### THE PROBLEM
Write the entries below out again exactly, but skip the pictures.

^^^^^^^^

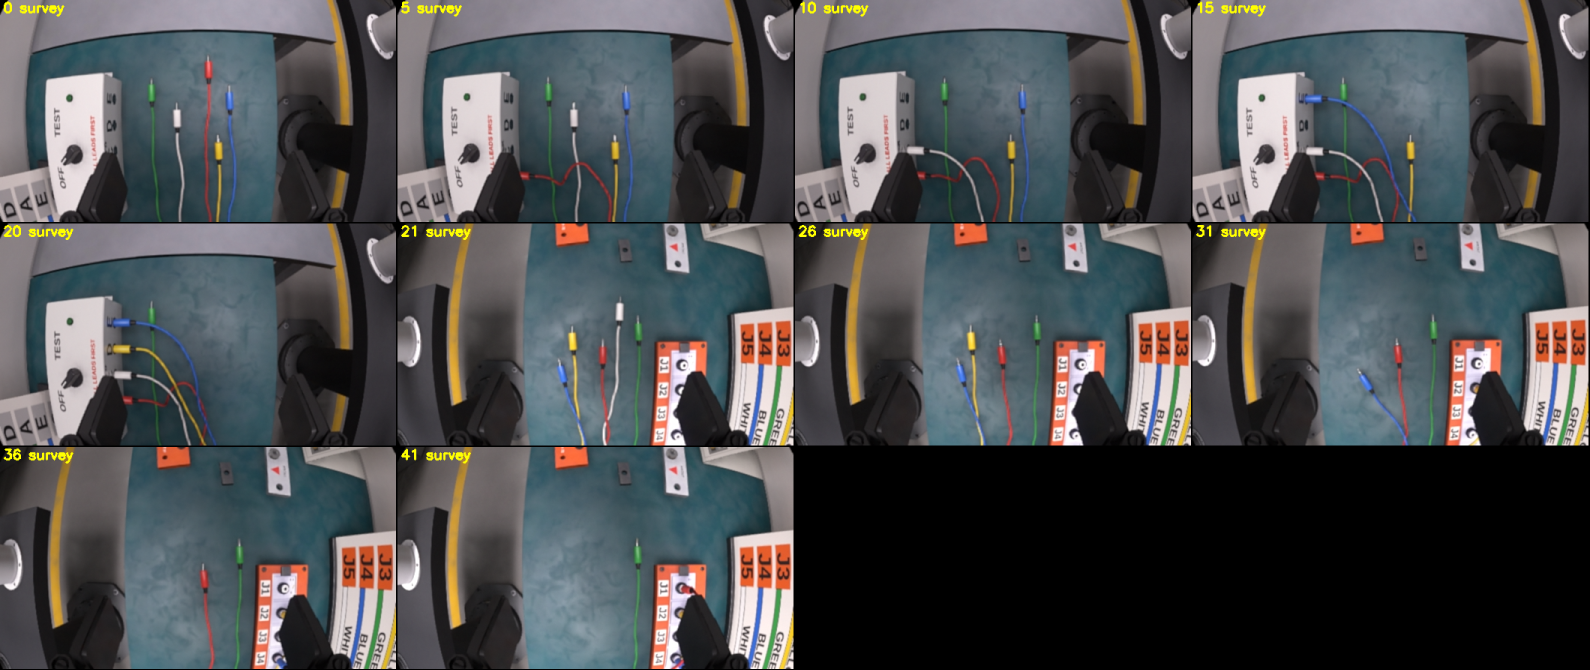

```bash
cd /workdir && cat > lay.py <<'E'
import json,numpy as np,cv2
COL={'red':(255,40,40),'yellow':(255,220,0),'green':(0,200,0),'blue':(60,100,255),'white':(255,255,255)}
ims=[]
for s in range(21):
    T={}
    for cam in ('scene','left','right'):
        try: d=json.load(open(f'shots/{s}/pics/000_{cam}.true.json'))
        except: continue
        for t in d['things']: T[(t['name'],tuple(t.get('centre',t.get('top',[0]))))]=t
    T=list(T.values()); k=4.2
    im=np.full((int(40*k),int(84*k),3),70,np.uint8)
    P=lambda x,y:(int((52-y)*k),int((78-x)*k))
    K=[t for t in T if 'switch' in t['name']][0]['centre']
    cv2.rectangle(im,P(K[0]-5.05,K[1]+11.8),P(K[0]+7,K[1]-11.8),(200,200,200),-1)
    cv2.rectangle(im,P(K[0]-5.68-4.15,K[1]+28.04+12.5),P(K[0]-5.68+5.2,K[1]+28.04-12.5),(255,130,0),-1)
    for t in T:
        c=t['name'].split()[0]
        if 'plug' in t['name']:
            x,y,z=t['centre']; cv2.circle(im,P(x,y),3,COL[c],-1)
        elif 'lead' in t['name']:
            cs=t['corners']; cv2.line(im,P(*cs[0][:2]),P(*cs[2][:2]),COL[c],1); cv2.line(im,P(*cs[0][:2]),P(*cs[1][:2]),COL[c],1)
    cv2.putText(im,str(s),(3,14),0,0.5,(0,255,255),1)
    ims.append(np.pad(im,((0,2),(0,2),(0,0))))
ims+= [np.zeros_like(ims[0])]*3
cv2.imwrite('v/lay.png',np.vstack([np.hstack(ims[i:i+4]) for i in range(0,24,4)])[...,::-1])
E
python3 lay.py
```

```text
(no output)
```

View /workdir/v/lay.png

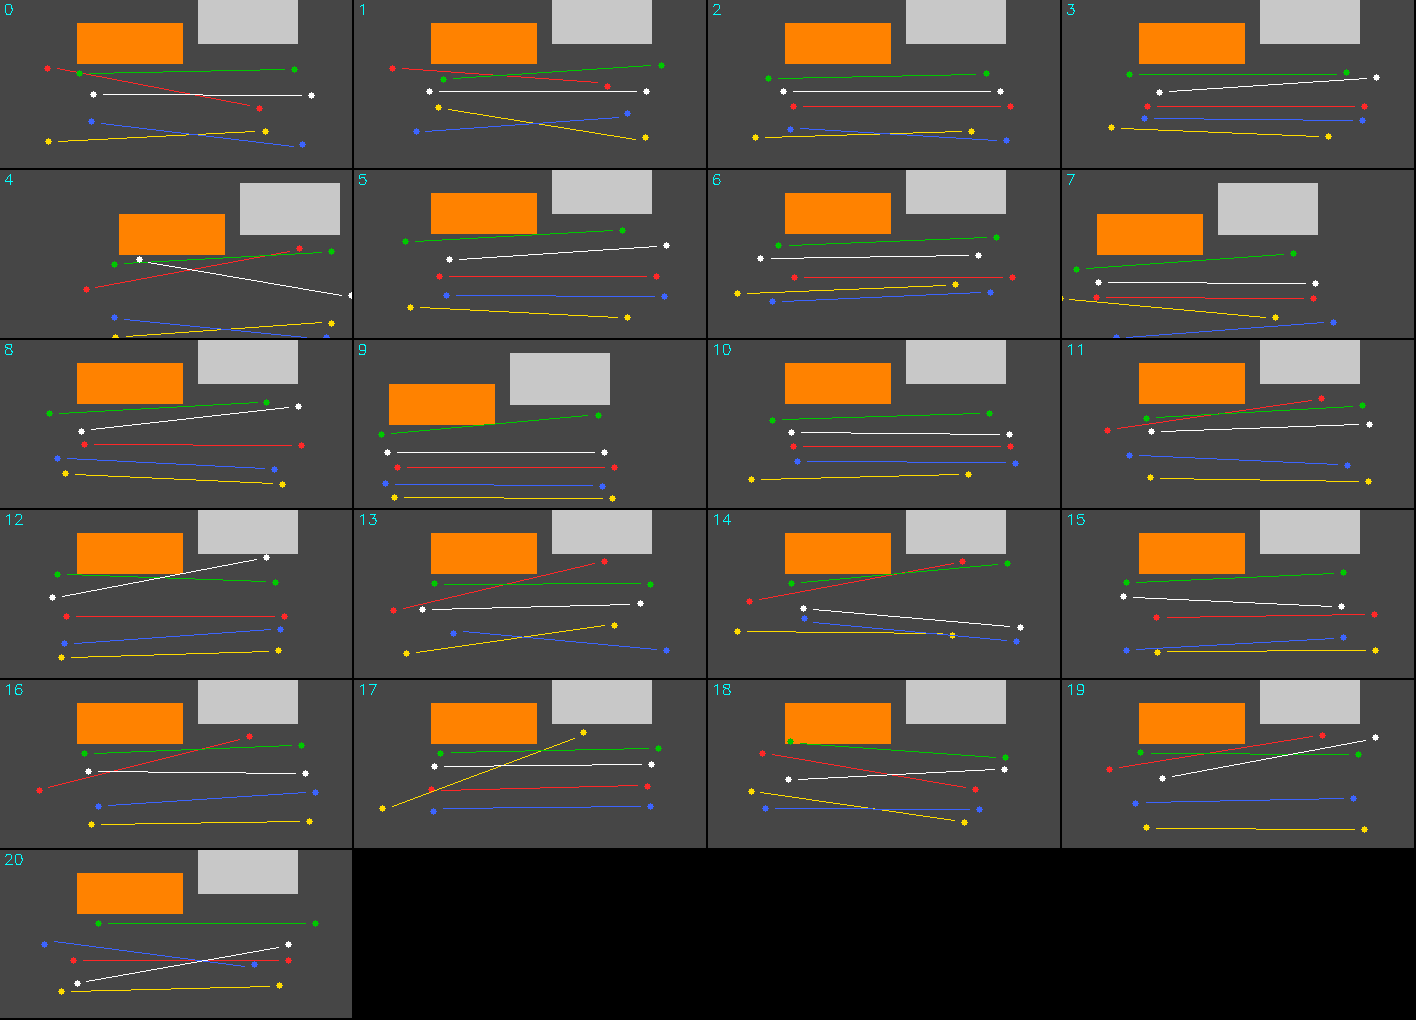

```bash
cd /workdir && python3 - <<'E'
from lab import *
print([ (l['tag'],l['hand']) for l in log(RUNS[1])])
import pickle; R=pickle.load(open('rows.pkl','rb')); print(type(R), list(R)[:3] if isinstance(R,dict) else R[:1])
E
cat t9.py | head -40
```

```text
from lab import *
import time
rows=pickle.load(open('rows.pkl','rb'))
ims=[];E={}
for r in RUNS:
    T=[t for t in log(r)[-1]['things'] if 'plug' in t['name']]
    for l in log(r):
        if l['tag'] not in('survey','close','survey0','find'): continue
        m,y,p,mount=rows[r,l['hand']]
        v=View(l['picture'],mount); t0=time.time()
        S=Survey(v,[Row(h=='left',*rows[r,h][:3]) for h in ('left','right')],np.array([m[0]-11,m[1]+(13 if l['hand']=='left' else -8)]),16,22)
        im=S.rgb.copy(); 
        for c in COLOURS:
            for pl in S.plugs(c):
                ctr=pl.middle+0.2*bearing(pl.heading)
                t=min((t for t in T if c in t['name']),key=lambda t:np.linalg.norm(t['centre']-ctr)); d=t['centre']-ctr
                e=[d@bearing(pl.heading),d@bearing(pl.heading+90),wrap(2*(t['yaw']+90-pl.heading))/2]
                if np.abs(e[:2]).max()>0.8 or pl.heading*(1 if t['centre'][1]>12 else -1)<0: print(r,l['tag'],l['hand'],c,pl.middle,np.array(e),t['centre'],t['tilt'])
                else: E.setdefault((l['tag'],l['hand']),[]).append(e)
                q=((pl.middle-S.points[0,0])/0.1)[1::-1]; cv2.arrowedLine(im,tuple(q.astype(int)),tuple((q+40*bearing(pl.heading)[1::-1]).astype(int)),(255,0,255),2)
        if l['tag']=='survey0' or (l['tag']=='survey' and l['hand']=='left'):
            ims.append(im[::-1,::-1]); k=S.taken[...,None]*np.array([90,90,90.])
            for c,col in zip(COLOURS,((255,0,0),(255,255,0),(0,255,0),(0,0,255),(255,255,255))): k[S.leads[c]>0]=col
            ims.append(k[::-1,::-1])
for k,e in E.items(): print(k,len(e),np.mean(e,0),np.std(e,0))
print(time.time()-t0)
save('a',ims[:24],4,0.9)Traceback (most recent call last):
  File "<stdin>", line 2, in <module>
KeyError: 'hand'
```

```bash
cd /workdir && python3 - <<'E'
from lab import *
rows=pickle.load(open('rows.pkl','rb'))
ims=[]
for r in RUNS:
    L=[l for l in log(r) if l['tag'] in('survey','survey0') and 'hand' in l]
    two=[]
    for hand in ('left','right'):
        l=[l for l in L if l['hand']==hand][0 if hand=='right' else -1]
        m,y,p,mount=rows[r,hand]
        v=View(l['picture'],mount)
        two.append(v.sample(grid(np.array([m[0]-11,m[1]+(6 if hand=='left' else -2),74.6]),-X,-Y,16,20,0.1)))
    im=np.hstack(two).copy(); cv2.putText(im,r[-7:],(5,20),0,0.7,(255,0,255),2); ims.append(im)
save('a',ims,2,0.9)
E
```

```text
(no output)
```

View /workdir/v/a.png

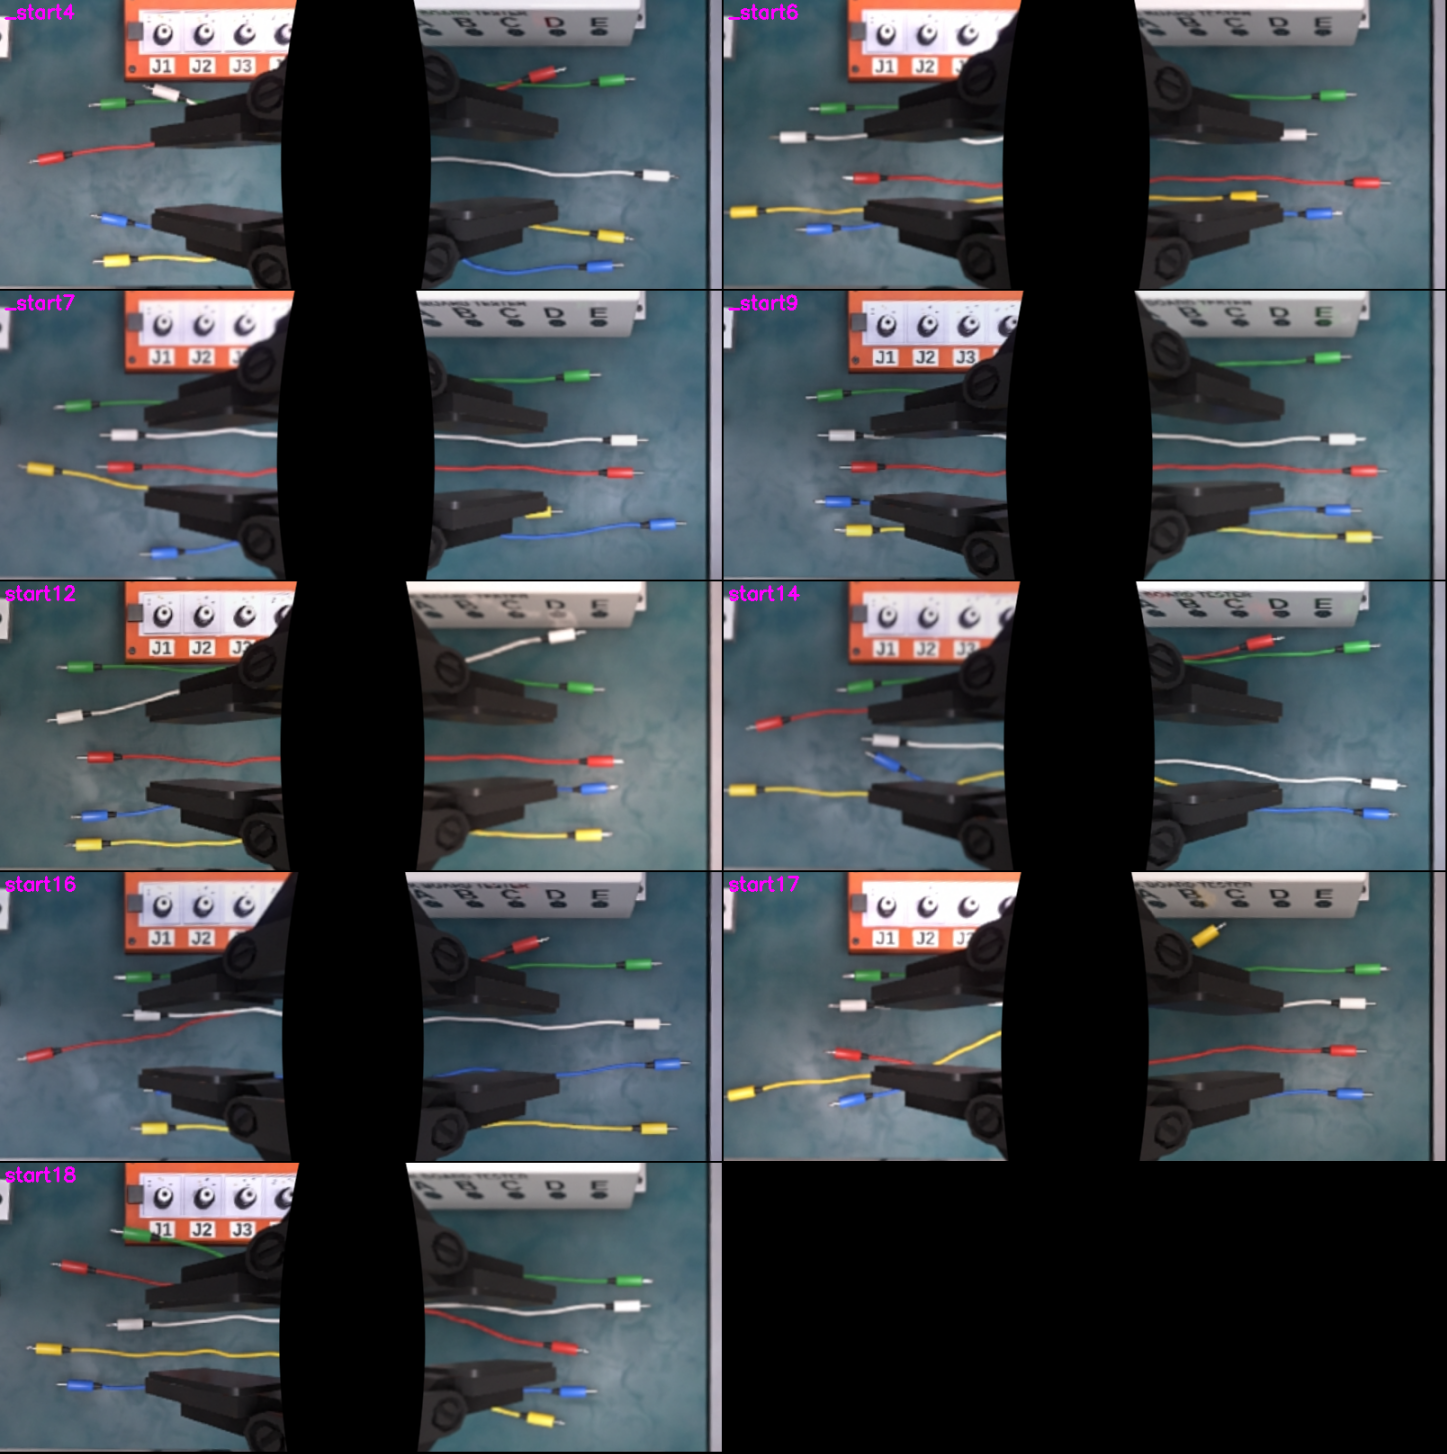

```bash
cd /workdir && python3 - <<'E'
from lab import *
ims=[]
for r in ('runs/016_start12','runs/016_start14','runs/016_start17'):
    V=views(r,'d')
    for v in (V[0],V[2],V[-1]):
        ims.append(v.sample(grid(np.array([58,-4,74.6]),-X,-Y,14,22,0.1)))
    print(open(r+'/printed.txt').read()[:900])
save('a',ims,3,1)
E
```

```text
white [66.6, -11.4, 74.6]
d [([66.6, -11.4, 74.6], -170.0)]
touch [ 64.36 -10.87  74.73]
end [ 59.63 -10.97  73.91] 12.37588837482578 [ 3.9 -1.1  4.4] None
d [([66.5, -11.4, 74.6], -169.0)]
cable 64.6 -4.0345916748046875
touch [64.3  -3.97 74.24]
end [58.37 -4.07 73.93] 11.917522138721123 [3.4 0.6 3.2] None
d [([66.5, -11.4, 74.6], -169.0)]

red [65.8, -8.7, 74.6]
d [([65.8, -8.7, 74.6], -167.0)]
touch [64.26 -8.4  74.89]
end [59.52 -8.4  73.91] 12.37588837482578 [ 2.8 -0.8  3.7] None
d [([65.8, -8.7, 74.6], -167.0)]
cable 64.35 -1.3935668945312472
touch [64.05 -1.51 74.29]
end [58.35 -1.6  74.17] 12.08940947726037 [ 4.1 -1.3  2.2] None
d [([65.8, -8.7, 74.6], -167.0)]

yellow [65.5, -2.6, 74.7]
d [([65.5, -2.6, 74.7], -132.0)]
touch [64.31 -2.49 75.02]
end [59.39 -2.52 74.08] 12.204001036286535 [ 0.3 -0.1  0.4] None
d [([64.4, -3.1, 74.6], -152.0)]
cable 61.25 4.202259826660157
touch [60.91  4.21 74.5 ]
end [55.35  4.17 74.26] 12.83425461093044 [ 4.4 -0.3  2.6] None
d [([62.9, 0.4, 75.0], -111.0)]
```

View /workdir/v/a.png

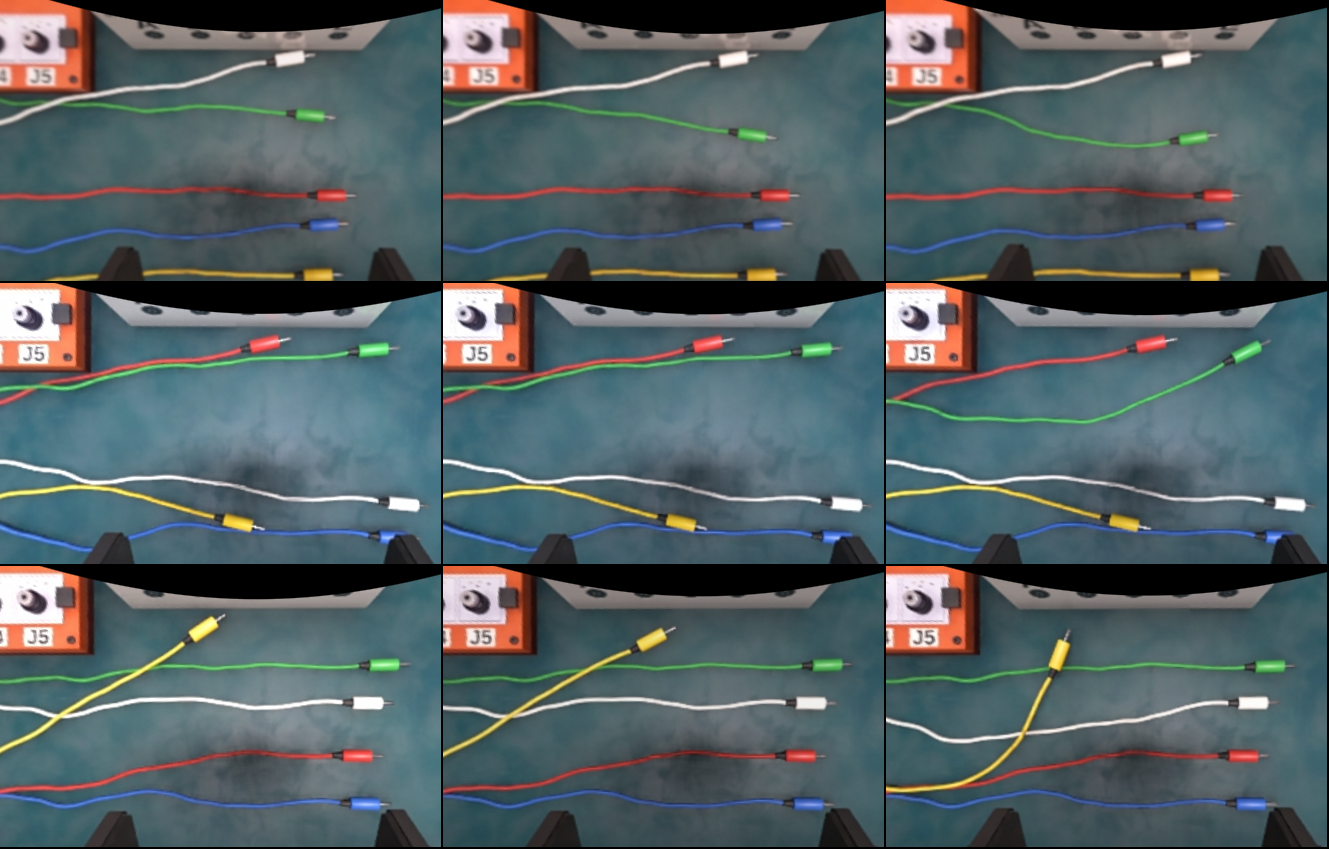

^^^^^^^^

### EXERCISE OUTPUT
```bash
cd /workdir && cat > lay.py <<'E'
import json,numpy as np,cv2
COL={'red':(255,40,40),'yellow':(255,220,0),'green':(0,200,0),'blue':(60,100,255),'white':(255,255,255)}
ims=[]
for s in range(21):
    T={}
    for cam in ('scene','left','right'):
        try: d=json.load(open(f'shots/{s}/pics/000_{cam}.true.json'))
        except: continue
        for t in d['things']: T[(t['name'],tuple(t.get('centre',t.get('top',[0]))))]=t
    T=list(T.values()); k=4.2
    im=np.full((int(40*k),int(84*k),3),70,np.uint8)
    P=lambda x,y:(int((52-y)*k),int((78-x)*k))
    K=[t for t in T if 'switch' in t['name']][0]['centre']
    cv2.rectangle(im,P(K[0]-5.05,K[1]+11.8),P(K[0]+7,K[1]-11.8),(200,200,200),-1)
    cv2.rectangle(im,P(K[0]-5.68-4.15,K[1]+28.04+12.5),P(K[0]-5.68+5.2,K[1]+28.04-12.5),(255,130,0),-1)
    for t in T:
        c=t['name'].split()[0]
        if 'plug' in t['name']:
            x,y,z=t['centre']; cv2.circle(im,P(x,y),3,COL[c],-1)
        elif 'lead' in t['name']:
            cs=t['corners']; cv2.line(im,P(*cs[0][:2]),P(*cs[2][:2]),COL[c],1); cv2.line(im,P(*cs[0][:2]),P(*cs[1][:2]),COL[c],1)
    cv2.putText(im,str(s),(3,14),0,0.5,(0,255,255),1)
    ims.append(np.pad(im,((0,2),(0,2),(0,0))))
ims+= [np.zeros_like(ims[0])]*3
cv2.imwrite('v/lay.png',np.vstack([np.hstack(ims[i:i+4]) for i in range(0,24,4)])[...,::-1])
E
python3 lay.py
```

```text
(no output)
```

View /workdir/v/lay.png


```bash
cd /workdir && python3 - <<'E'
from lab import *
print([ (l['tag'],l['hand']) for l in log(RUNS[1])])
import pickle; R=pickle.load(open('rows.pkl','rb')); print(type(R), list(R)[:3] if isinstance(R,dict) else R[:1])
E
cat t9.py | head -40
```

```text
from lab import *
import time
rows=pickle.load(open('rows.pkl','rb'))
ims=[];E={}
for r in RUNS:
    T=[t for t in log(r)[-1]['things'] if 'plug' in t['name']]
    for l in log(r):
        if l['tag'] not in('survey','close','survey0','find'): continue
        m,y,p,mount=rows[r,l['hand']]
        v=View(l['picture'],mount); t0=time.time()
        S=Survey(v,[Row(h=='left',*rows[r,h][:3]) for h in ('left','right')],np.array([m[0]-11,m[1]+(13 if l['hand']=='left' else -8)]),16,22)
        im=S.rgb.copy(); 
        for c in COLOURS:
            for pl in S.plugs(c):
                ctr=pl.middle+0.2*bearing(pl.heading)
                t=min((t for t in T if c in t['name']),key=lambda t:np.linalg.norm(t['centre']-ctr)); d=t['centre']-ctr
                e=[d@bearing(pl.heading),d@bearing(pl.heading+90),wrap(2*(t['yaw']+90-pl.heading))/2]
                if np.abs(e[:2]).max()>0.8 or pl.heading*(1 if t['centre'][1]>12 else -1)<0: print(r,l['tag'],l['hand'],c,pl.middle,np.array(e),t['centre'],t['tilt'])
                else: E.setdefault((l['tag'],l['hand']),[]).append(e)
                q=((pl.middle-S.points[0,0])/0.1)[1::-1]; cv2.arrowedLine(im,tuple(q.astype(int)),tuple((q+40*bearing(pl.heading)[1::-1]).astype(int)),(255,0,255),2)
        if l['tag']=='survey0' or (l['tag']=='survey' and l['hand']=='left'):
            ims.append(im[::-1,::-1]); k=S.taken[...,None]*np.array([90,90,90.])
            for c,col in zip(COLOURS,((255,0,0),(255,255,0),(0,255,0),(0,0,255),(255,255,255))): k[S.leads[c]>0]=col
            ims.append(k[::-1,::-1])
for k,e in E.items(): print(k,len(e),np.mean(e,0),np.std(e,0))
print(time.time()-t0)
save('a',ims[:24],4,0.9)Traceback (most recent call last):
  File "<stdin>", line 2, in <module>
KeyError: 'hand'
```

```bash
cd /workdir && python3 - <<'E'
from lab import *
rows=pickle.load(open('rows.pkl','rb'))
ims=[]
for r in RUNS:
    L=[l for l in log(r) if l['tag'] in('survey','survey0') and 'hand' in l]
    two=[]
    for hand in ('left','right'):
        l=[l for l in L if l['hand']==hand][0 if hand=='right' else -1]
        m,y,p,mount=rows[r,hand]
        v=View(l['picture'],mount)
        two.append(v.sample(grid(np.array([m[0]-11,m[1]+(6 if hand=='left' else -2),74.6]),-X,-Y,16,20,0.1)))
    im=np.hstack(two).copy(); cv2.putText(im,r[-7:],(5,20),0,0.7,(255,0,255),2); ims.append(im)
save('a',ims,2,0.9)
E
```

```text
(no output)
```

View /workdir/v/a.png


```bash
cd /workdir && python3 - <<'E'
from lab import *
ims=[]
for r in ('runs/016_start12','runs/016_start14','runs/016_start17'):
    V=views(r,'d')
    for v in (V[0],V[2],V[-1]):
        ims.append(v.sample(grid(np.array([58,-4,74.6]),-X,-Y,14,22,0.1)))
    print(open(r+'/printed.txt').read()[:900])
save('a',ims,3,1)
E
```

```text
white [66.6, -11.4, 74.6]
d [([66.6, -11.4, 74.6], -170.0)]
touch [ 64.36 -10.87  74.73]
end [ 59.63 -10.97  73.91] 12.37588837482578 [ 3.9 -1.1  4.4] None
d [([66.5, -11.4, 74.6], -169.0)]
cable 64.6 -4.0345916748046875
touch [64.3  -3.97 74.24]
end [58.37 -4.07 73.93] 11.917522138721123 [3.4 0.6 3.2] None
d [([66.5, -11.4, 74.6], -169.0)]

red [65.8, -8.7, 74.6]
d [([65.8, -8.7, 74.6], -167.0)]
touch [64.26 -8.4  74.89]
end [59.52 -8.4  73.91] 12.37588837482578 [ 2.8 -0.8  3.7] None
d [([65.8, -8.7, 74.6], -167.0)]
cable 64.35 -1.3935668945312472
touch [64.05 -1.51 74.29]
end [58.35 -1.6  74.17] 12.08940947726037 [ 4.1 -1.3  2.2] None
d [([65.8, -8.7, 74.6], -167.0)]

yellow [65.5, -2.6, 74.7]
d [([65.5, -2.6, 74.7], -132.0)]
touch [64.31 -2.49 75.02]
end [59.39 -2.52 74.08] 12.204001036286535 [ 0.3 -0.1  0.4] None
d [([64.4, -3.1, 74.6], -152.0)]
cable 61.25 4.202259826660157
touch [60.91  4.21 74.5 ]
end [55.35  4.17 74.26] 12.83425461093044 [ 4.4 -0.3  2.6] None
d [([62.9, 0.4, 75.0], -111.0)]
```

View /workdir/v/a.png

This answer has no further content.